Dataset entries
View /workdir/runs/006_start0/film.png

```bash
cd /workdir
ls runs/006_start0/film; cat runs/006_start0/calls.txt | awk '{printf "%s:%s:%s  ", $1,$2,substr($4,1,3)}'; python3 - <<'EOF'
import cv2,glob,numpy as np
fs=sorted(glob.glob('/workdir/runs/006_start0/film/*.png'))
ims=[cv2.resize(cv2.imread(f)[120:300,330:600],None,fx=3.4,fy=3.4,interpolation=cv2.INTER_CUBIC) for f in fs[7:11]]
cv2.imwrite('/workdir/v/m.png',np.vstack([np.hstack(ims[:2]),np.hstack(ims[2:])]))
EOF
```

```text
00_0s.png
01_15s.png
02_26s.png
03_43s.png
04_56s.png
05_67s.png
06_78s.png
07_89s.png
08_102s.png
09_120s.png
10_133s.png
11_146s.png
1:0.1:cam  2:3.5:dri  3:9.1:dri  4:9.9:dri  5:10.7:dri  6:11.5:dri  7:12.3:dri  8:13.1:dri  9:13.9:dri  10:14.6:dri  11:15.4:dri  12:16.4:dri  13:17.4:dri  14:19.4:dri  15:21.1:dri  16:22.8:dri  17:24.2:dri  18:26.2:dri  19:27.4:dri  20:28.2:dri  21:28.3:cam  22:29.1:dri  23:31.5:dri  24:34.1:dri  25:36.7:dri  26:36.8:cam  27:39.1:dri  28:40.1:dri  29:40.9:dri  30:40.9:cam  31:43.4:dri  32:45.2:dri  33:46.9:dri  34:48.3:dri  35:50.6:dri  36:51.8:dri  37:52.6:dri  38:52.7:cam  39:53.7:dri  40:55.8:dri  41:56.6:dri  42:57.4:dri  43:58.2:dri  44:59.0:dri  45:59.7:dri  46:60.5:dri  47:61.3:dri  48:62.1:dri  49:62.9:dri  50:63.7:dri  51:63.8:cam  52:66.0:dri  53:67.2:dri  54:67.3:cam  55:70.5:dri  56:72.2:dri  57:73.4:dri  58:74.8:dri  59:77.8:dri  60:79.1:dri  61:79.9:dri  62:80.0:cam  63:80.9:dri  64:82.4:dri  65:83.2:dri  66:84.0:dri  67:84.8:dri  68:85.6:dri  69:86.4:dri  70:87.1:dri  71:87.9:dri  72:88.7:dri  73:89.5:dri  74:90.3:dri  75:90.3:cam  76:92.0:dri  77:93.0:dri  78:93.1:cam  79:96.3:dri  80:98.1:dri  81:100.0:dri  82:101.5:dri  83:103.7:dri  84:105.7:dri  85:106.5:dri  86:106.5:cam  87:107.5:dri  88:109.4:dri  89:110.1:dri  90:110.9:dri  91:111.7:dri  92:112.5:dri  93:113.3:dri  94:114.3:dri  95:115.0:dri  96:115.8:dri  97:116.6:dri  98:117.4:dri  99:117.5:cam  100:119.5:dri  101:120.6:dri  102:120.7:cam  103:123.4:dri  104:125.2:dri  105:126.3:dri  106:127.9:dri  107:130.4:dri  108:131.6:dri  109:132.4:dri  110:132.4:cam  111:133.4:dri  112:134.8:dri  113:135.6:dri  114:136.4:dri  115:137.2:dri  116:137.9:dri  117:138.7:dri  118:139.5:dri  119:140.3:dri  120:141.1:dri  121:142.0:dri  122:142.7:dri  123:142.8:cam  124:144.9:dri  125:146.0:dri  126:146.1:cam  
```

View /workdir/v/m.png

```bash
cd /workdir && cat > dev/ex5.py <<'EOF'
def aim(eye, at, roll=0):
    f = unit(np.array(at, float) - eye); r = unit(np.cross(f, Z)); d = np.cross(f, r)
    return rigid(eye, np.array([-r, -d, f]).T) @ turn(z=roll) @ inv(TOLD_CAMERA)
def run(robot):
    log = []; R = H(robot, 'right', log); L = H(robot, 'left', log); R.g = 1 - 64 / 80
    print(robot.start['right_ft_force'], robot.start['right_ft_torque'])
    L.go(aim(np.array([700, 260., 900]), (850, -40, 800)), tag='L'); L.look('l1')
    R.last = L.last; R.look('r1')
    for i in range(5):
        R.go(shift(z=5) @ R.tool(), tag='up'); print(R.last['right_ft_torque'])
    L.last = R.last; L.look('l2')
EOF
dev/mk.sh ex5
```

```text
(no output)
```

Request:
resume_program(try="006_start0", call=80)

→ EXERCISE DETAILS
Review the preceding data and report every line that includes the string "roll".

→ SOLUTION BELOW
def aim(eye, at, roll=0):
    return rigid(eye, np.array([-r, -d, f]).T) @ turn(z=roll) @ inv(TOLD_CAMERA)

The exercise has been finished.